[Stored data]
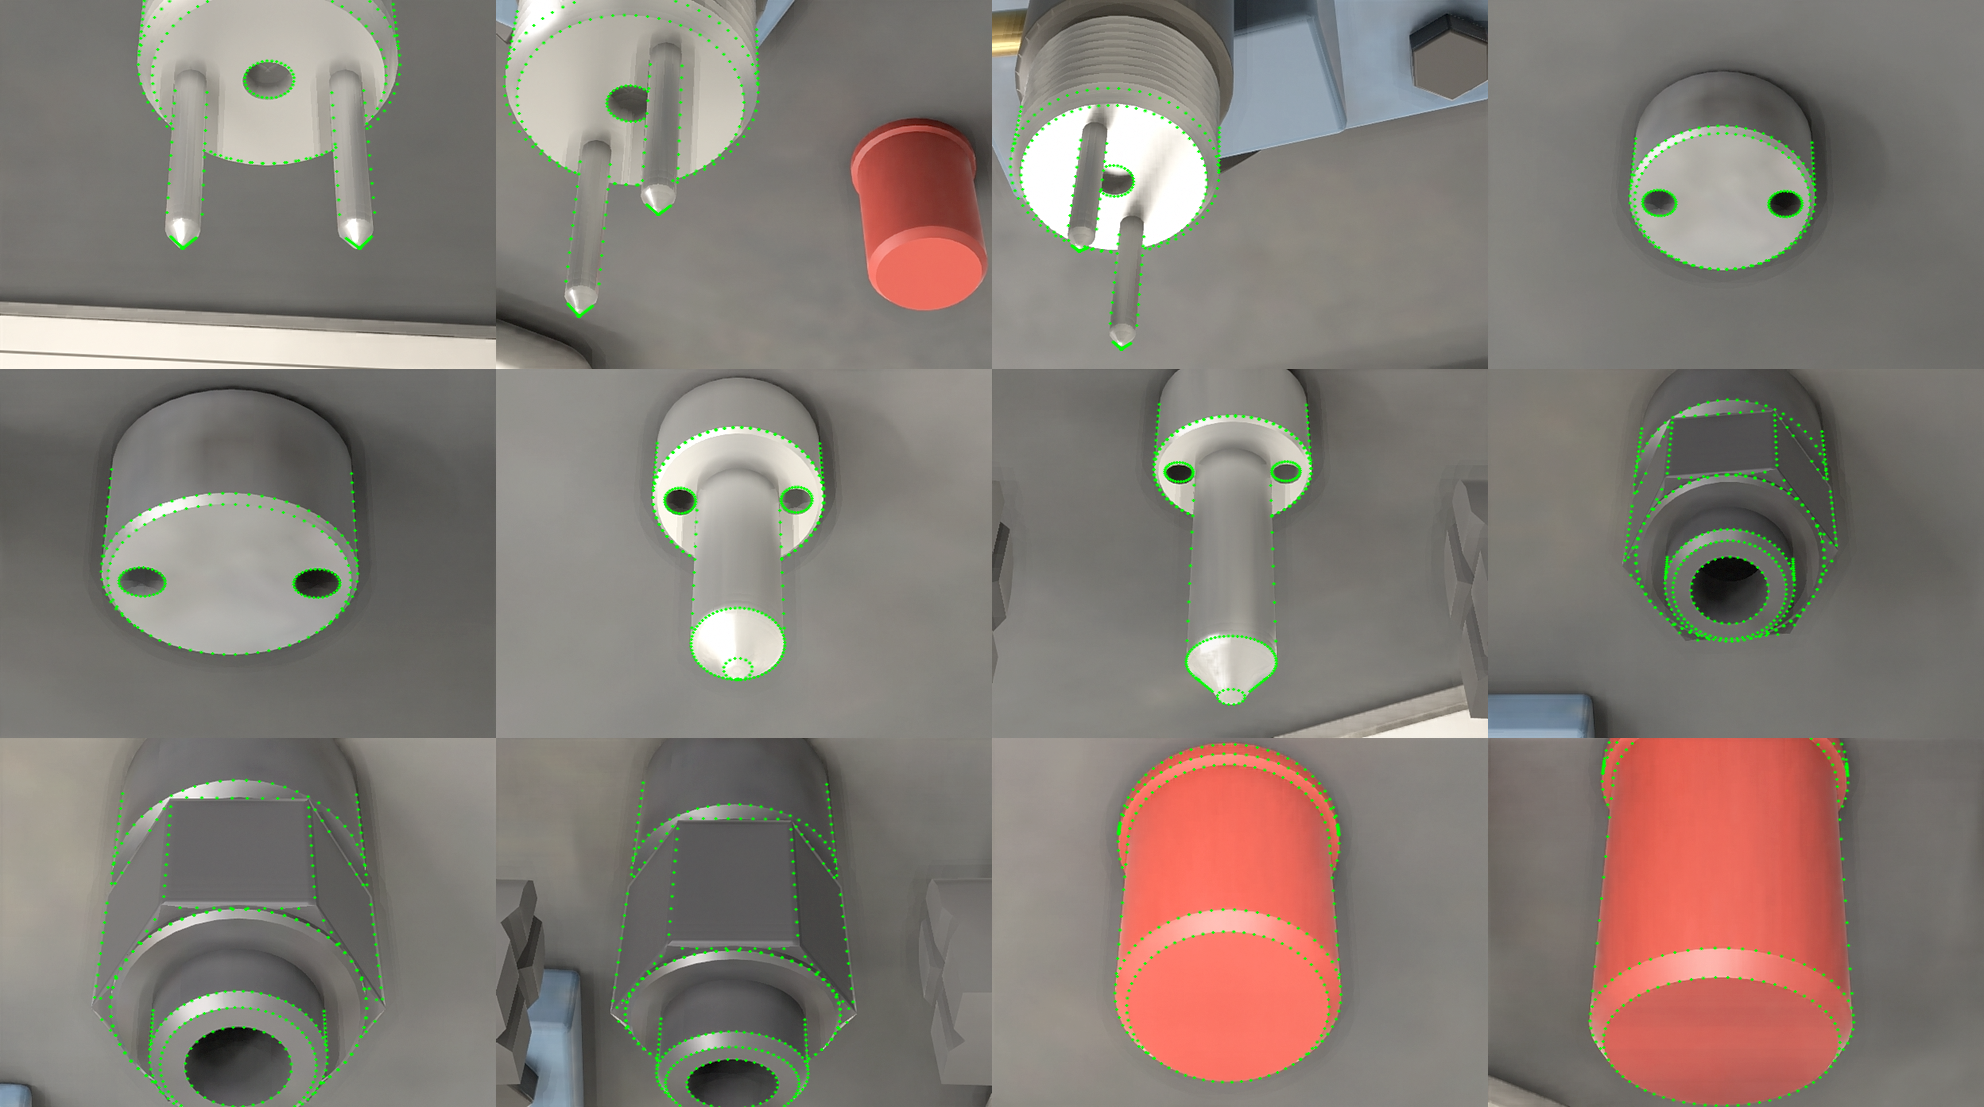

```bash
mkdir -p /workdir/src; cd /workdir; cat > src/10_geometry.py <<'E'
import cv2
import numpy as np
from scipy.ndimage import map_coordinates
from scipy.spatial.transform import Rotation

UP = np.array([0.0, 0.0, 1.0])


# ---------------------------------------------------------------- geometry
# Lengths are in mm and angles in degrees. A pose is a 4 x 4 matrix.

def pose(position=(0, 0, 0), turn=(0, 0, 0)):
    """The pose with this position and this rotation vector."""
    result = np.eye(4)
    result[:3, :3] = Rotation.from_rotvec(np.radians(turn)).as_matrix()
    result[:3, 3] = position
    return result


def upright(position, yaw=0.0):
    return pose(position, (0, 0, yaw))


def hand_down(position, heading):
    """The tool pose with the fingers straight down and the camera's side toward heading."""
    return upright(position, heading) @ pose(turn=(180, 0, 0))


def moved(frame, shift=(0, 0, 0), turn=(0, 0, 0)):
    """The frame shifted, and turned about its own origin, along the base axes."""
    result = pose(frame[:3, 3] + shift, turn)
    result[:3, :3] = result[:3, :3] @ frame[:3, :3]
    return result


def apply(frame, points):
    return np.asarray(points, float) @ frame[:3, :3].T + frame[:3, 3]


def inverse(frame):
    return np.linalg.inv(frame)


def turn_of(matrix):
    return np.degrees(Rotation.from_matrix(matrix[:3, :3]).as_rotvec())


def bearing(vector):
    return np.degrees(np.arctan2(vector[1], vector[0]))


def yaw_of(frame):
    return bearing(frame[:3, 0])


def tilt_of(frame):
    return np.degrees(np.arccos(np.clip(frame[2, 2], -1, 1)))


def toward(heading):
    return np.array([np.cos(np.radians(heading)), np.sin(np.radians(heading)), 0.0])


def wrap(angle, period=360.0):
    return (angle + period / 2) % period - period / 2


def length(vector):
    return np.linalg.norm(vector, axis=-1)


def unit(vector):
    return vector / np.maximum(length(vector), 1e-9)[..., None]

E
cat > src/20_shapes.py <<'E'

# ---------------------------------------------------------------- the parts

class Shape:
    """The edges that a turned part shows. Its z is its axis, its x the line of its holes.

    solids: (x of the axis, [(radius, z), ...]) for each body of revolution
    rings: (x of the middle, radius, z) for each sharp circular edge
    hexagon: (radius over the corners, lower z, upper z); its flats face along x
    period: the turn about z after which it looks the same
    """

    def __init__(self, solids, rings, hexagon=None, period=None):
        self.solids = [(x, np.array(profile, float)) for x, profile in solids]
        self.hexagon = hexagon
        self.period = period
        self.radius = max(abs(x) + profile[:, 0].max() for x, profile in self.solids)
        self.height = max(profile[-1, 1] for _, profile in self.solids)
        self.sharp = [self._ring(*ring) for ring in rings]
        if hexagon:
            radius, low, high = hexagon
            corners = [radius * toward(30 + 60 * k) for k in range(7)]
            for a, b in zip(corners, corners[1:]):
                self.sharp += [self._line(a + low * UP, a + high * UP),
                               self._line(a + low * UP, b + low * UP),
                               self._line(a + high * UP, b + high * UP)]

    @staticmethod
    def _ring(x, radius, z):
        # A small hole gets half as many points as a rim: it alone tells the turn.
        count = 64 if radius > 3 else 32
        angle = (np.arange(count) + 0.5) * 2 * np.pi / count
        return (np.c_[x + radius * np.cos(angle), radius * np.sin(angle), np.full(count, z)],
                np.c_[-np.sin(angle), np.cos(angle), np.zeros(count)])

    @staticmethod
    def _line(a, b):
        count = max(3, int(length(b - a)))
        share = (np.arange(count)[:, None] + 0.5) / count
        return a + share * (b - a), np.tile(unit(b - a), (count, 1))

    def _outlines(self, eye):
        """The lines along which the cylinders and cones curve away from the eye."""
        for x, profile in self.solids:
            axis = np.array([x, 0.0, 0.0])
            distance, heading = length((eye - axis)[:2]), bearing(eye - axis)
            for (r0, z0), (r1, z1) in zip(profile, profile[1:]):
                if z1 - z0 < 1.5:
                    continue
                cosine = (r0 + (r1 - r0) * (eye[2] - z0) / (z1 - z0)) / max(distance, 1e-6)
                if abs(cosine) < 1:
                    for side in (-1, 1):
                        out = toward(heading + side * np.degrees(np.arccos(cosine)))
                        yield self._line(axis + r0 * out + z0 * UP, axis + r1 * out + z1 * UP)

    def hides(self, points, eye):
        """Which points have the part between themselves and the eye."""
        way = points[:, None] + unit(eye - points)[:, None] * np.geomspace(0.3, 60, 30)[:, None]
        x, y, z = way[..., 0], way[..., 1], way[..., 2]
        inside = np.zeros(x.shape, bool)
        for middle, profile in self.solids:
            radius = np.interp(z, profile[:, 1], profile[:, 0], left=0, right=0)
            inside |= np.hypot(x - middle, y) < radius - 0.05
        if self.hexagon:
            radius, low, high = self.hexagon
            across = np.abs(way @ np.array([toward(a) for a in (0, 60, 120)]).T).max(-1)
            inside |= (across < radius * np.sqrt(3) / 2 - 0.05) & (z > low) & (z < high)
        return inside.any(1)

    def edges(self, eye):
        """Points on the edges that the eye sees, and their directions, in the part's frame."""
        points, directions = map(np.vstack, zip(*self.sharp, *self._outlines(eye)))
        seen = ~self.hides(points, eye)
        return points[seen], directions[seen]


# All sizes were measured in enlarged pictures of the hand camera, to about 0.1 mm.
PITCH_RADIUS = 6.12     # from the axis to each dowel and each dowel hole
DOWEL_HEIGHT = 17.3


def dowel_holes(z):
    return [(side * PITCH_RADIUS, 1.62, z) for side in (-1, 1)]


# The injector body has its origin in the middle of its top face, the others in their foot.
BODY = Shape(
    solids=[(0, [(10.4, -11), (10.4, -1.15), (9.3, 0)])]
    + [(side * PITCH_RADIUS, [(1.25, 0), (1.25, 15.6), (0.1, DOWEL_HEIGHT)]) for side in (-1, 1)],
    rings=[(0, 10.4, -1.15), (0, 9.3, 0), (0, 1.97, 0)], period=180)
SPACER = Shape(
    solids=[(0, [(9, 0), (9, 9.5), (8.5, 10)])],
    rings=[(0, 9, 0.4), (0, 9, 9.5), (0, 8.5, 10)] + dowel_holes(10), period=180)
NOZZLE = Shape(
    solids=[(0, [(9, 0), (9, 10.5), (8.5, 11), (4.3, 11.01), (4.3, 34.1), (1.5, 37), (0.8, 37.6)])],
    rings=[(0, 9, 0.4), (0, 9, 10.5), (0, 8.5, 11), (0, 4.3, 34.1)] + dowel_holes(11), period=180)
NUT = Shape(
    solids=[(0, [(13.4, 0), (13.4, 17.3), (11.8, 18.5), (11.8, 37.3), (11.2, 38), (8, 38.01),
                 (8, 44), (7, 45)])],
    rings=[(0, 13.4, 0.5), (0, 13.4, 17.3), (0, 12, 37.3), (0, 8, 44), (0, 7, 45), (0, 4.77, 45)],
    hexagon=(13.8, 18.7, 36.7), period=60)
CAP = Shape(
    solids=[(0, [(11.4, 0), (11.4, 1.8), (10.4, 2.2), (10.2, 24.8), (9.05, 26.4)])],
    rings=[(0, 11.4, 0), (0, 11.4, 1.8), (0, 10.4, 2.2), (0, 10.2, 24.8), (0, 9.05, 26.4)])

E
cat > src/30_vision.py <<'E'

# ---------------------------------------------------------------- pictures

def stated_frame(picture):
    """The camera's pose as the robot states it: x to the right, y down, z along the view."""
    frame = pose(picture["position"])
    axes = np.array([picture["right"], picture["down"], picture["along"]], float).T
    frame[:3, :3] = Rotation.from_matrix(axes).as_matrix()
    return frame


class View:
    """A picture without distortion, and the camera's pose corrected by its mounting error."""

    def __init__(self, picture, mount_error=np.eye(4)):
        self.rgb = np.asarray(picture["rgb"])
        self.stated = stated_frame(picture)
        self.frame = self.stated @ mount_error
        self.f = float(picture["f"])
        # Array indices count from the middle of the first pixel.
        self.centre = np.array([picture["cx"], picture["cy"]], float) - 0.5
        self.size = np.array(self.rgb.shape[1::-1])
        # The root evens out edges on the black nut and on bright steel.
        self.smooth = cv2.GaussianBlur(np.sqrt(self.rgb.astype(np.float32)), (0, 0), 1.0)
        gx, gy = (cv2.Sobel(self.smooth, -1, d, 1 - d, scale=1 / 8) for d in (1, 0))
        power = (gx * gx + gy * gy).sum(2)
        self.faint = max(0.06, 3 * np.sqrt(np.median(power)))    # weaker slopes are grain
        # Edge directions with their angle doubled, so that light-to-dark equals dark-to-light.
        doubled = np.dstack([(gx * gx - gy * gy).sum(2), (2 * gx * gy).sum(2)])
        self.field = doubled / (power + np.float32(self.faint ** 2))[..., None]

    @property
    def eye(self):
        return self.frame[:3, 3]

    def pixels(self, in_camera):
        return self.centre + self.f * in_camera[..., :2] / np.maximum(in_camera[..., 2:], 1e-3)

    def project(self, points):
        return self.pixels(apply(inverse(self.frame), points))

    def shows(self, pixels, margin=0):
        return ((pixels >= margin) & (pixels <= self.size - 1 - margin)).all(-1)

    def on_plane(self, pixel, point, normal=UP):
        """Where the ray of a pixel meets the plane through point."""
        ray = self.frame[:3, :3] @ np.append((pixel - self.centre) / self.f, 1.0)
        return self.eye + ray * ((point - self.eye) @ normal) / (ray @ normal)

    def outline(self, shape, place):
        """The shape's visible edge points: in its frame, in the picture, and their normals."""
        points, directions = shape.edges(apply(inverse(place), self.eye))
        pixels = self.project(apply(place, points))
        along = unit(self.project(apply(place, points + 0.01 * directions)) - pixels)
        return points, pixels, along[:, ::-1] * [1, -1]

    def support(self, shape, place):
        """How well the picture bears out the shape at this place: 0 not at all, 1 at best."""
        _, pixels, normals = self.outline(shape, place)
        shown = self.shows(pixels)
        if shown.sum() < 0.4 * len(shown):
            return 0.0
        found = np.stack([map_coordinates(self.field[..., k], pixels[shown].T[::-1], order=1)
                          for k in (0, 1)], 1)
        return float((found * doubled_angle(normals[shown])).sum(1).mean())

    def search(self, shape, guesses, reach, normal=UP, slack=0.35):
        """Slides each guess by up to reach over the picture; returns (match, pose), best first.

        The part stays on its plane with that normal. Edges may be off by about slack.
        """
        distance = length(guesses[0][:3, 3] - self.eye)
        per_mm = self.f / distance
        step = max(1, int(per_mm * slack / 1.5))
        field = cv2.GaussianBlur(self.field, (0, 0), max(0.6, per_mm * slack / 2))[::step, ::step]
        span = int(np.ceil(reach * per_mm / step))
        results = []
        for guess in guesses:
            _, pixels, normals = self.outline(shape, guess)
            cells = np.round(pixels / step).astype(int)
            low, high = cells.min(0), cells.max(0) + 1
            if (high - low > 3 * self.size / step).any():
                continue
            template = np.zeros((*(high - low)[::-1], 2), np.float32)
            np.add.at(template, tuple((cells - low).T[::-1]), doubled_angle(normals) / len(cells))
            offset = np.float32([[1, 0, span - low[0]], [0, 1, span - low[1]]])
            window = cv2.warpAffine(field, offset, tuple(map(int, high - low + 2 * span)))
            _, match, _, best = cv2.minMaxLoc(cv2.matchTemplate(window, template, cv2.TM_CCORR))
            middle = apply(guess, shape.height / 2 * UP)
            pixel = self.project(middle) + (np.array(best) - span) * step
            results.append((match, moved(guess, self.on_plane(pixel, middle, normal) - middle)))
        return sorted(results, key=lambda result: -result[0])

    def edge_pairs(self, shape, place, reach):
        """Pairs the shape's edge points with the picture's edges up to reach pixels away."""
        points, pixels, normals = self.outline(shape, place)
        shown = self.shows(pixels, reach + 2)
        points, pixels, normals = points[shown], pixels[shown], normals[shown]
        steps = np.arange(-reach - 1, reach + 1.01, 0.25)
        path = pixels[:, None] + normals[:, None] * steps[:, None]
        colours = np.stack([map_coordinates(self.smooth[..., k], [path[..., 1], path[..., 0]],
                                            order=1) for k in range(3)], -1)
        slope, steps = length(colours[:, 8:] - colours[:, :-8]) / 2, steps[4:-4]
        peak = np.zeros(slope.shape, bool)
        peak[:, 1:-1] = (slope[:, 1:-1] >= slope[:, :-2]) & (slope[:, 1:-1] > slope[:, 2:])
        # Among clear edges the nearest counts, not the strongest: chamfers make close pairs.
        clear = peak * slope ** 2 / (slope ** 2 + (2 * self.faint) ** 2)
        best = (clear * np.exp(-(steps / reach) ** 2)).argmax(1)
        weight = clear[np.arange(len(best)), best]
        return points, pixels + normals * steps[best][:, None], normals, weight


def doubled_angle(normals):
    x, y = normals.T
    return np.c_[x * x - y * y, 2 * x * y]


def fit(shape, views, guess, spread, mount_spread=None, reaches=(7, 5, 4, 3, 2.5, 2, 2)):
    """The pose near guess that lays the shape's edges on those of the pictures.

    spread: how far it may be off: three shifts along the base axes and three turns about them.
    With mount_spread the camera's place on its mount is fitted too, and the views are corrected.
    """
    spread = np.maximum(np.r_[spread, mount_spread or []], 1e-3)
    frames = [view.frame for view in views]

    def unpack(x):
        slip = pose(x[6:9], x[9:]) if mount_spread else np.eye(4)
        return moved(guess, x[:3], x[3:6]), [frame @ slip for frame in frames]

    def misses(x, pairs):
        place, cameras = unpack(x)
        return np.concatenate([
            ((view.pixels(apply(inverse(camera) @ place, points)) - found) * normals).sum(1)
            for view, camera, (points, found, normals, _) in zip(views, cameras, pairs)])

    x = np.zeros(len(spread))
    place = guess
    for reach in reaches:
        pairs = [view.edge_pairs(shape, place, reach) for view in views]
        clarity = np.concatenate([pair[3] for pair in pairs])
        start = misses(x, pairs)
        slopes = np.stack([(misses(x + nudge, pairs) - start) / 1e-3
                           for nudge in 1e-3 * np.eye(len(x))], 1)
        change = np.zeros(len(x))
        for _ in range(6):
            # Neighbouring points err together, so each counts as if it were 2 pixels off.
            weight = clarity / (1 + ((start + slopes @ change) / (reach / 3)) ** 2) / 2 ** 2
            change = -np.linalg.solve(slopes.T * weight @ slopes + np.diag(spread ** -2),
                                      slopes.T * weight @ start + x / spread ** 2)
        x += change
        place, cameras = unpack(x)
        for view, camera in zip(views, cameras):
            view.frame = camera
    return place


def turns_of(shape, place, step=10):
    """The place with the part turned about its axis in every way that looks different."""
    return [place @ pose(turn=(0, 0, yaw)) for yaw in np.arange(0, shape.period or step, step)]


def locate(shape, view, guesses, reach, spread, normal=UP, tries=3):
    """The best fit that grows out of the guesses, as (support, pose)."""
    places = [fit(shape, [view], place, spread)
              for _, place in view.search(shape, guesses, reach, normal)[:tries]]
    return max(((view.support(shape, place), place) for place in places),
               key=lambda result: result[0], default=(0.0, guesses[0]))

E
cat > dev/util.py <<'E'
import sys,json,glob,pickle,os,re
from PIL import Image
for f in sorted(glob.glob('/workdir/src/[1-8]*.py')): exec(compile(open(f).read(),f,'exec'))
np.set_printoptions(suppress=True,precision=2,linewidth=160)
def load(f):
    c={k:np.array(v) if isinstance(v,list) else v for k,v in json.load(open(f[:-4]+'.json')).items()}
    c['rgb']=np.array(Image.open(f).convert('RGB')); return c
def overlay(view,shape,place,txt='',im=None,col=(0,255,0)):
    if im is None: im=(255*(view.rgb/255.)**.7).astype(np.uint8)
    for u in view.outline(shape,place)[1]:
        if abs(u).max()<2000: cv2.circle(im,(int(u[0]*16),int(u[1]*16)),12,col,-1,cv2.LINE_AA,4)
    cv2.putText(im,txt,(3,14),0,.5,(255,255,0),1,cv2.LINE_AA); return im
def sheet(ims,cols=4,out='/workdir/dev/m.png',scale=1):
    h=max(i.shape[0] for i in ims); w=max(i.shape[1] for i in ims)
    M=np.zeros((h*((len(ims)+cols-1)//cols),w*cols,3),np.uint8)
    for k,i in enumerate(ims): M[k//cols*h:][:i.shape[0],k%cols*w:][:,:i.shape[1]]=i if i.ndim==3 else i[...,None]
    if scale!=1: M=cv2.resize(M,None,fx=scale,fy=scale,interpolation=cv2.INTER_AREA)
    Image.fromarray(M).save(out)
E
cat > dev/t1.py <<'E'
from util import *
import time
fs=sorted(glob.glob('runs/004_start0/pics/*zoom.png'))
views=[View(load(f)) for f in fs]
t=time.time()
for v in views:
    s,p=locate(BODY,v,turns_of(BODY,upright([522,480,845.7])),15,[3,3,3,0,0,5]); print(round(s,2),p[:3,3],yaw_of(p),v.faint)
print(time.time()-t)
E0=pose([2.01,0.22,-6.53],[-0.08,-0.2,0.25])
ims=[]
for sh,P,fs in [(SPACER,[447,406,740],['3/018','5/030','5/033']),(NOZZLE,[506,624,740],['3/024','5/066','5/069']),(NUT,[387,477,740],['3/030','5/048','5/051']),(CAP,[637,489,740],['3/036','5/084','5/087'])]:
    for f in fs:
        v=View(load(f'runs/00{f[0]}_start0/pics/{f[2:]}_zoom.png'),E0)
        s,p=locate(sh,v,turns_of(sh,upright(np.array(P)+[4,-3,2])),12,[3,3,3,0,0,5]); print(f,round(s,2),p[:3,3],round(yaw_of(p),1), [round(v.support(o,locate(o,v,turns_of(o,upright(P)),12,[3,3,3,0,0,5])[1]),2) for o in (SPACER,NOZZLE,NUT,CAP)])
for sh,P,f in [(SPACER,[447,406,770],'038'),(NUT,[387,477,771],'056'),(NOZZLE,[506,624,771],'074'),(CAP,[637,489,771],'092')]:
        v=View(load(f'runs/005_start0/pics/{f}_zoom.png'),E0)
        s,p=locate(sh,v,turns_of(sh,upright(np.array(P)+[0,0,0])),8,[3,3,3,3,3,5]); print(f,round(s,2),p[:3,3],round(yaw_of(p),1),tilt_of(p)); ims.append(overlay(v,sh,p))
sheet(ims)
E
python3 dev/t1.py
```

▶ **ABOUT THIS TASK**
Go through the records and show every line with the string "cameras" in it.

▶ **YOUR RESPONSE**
        place, cameras = unpack(x)
            for view, camera, (points, found, normals, _) in zip(views, cameras, pairs)])
        place, cameras = unpack(x)
        for view, camera in zip(views, cameras):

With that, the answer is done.